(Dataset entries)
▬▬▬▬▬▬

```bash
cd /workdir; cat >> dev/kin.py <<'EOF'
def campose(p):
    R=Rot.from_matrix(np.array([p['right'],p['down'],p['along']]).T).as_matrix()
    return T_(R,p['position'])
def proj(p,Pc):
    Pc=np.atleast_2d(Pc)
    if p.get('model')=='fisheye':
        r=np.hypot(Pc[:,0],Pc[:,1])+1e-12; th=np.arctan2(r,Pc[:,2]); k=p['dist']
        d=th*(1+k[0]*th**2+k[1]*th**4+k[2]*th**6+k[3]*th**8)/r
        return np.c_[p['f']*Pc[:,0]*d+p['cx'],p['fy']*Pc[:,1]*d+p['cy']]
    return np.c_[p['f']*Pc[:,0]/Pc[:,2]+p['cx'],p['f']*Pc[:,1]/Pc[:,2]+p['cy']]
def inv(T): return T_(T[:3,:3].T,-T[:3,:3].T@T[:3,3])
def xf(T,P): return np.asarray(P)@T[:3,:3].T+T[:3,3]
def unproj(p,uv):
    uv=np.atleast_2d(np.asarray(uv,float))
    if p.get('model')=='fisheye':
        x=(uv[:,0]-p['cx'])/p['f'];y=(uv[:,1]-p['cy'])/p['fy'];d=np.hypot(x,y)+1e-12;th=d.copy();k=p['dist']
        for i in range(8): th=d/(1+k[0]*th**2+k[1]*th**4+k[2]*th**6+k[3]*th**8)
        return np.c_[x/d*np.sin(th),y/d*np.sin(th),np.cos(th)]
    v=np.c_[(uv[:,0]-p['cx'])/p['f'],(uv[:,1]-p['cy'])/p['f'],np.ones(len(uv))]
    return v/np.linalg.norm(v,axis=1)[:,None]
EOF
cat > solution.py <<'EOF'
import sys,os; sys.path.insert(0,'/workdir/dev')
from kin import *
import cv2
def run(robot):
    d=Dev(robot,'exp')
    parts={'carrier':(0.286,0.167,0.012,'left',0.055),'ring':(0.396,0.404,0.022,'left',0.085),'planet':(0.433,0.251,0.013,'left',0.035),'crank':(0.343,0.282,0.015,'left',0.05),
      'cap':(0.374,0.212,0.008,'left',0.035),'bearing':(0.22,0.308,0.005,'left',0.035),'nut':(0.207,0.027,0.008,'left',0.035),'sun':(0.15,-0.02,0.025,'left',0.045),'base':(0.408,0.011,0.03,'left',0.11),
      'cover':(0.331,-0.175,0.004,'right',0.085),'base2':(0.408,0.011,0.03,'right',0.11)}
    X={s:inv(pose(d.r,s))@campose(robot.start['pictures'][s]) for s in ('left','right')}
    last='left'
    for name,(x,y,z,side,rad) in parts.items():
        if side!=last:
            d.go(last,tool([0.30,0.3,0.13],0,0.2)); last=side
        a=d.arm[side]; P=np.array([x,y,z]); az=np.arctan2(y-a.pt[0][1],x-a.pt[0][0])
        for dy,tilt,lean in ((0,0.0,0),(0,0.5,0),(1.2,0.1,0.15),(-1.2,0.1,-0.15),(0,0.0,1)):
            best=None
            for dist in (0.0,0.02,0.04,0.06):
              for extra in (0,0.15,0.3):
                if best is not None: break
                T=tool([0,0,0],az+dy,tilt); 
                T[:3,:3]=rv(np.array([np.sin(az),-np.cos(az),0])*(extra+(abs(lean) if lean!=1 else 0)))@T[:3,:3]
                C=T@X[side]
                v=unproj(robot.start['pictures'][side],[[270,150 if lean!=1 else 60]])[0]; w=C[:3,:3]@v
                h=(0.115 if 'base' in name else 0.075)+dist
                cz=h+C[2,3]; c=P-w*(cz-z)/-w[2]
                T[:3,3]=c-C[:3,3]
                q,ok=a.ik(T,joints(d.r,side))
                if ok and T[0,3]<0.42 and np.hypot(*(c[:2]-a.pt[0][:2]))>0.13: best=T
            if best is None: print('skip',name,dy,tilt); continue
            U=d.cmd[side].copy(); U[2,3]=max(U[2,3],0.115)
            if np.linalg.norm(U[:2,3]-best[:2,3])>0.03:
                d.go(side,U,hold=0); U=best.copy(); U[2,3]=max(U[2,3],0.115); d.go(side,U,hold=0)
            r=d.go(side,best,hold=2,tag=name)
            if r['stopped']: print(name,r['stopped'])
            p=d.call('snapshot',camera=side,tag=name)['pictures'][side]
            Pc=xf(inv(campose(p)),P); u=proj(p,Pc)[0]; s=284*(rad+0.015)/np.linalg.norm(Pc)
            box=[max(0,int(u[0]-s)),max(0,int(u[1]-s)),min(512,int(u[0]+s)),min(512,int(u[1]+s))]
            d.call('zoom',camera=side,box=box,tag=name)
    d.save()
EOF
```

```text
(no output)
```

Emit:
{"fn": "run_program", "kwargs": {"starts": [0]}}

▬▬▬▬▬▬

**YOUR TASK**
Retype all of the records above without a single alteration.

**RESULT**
```bash
cd /workdir; cat >> dev/kin.py <<'EOF'
def campose(p):
    R=Rot.from_matrix(np.array([p['right'],p['down'],p['along']]).T).as_matrix()
    return T_(R,p['position'])
def proj(p,Pc):
    Pc=np.atleast_2d(Pc)
    if p.get('model')=='fisheye':
        r=np.hypot(Pc[:,0],Pc[:,1])+1e-12; th=np.arctan2(r,Pc[:,2]); k=p['dist']
        d=th*(1+k[0]*th**2+k[1]*th**4+k[2]*th**6+k[3]*th**8)/r
        return np.c_[p['f']*Pc[:,0]*d+p['cx'],p['fy']*Pc[:,1]*d+p['cy']]
    return np.c_[p['f']*Pc[:,0]/Pc[:,2]+p['cx'],p['f']*Pc[:,1]/Pc[:,2]+p['cy']]
def inv(T): return T_(T[:3,:3].T,-T[:3,:3].T@T[:3,3])
def xf(T,P): return np.asarray(P)@T[:3,:3].T+T[:3,3]
def unproj(p,uv):
    uv=np.atleast_2d(np.asarray(uv,float))
    if p.get('model')=='fisheye':
        x=(uv[:,0]-p['cx'])/p['f'];y=(uv[:,1]-p['cy'])/p['fy'];d=np.hypot(x,y)+1e-12;th=d.copy();k=p['dist']
        for i in range(8): th=d/(1+k[0]*th**2+k[1]*th**4+k[2]*th**6+k[3]*th**8)
        return np.c_[x/d*np.sin(th),y/d*np.sin(th),np.cos(th)]
    v=np.c_[(uv[:,0]-p['cx'])/p['f'],(uv[:,1]-p['cy'])/p['f'],np.ones(len(uv))]
    return v/np.linalg.norm(v,axis=1)[:,None]
EOF
cat > solution.py <<'EOF'
import sys,os; sys.path.insert(0,'/workdir/dev')
from kin import *
import cv2
def run(robot):
    d=Dev(robot,'exp')
    parts={'carrier':(0.286,0.167,0.012,'left',0.055),'ring':(0.396,0.404,0.022,'left',0.085),'planet':(0.433,0.251,0.013,'left',0.035),'crank':(0.343,0.282,0.015,'left',0.05),
      'cap':(0.374,0.212,0.008,'left',0.035),'bearing':(0.22,0.308,0.005,'left',0.035),'nut':(0.207,0.027,0.008,'left',0.035),'sun':(0.15,-0.02,0.025,'left',0.045),'base':(0.408,0.011,0.03,'left',0.11),
      'cover':(0.331,-0.175,0.004,'right',0.085),'base2':(0.408,0.011,0.03,'right',0.11)}
    X={s:inv(pose(d.r,s))@campose(robot.start['pictures'][s]) for s in ('left','right')}
    last='left'
    for name,(x,y,z,side,rad) in parts.items():
        if side!=last:
            d.go(last,tool([0.30,0.3,0.13],0,0.2)); last=side
        a=d.arm[side]; P=np.array([x,y,z]); az=np.arctan2(y-a.pt[0][1],x-a.pt[0][0])
        for dy,tilt,lean in ((0,0.0,0),(0,0.5,0),(1.2,0.1,0.15),(-1.2,0.1,-0.15),(0,0.0,1)):
            best=None
            for dist in (0.0,0.02,0.04,0.06):
              for extra in (0,0.15,0.3):
                if best is not None: break
                T=tool([0,0,0],az+dy,tilt); 
                T[:3,:3]=rv(np.array([np.sin(az),-np.cos(az),0])*(extra+(abs(lean) if lean!=1 else 0)))@T[:3,:3]
                C=T@X[side]
                v=unproj(robot.start['pictures'][side],[[270,150 if lean!=1 else 60]])[0]; w=C[:3,:3]@v
                h=(0.115 if 'base' in name else 0.075)+dist
                cz=h+C[2,3]; c=P-w*(cz-z)/-w[2]
                T[:3,3]=c-C[:3,3]
                q,ok=a.ik(T,joints(d.r,side))
                if ok and T[0,3]<0.42 and np.hypot(*(c[:2]-a.pt[0][:2]))>0.13: best=T
            if best is None: print('skip',name,dy,tilt); continue
            U=d.cmd[side].copy(); U[2,3]=max(U[2,3],0.115)
            if np.linalg.norm(U[:2,3]-best[:2,3])>0.03:
                d.go(side,U,hold=0); U=best.copy(); U[2,3]=max(U[2,3],0.115); d.go(side,U,hold=0)
            r=d.go(side,best,hold=2,tag=name)
            if r['stopped']: print(name,r['stopped'])
            p=d.call('snapshot',camera=side,tag=name)['pictures'][side]
            Pc=xf(inv(campose(p)),P); u=proj(p,Pc)[0]; s=284*(rad+0.015)/np.linalg.norm(Pc)
            box=[max(0,int(u[0]-s)),max(0,int(u[1]-s)),min(512,int(u[0]+s)),min(512,int(u[1]+s))]
            d.call('zoom',camera=side,box=box,tag=name)
    d.save()
EOF
```

```text
(no output)
```

Emit:
{"fn": "run_program", "kwargs": {"starts": [0]}}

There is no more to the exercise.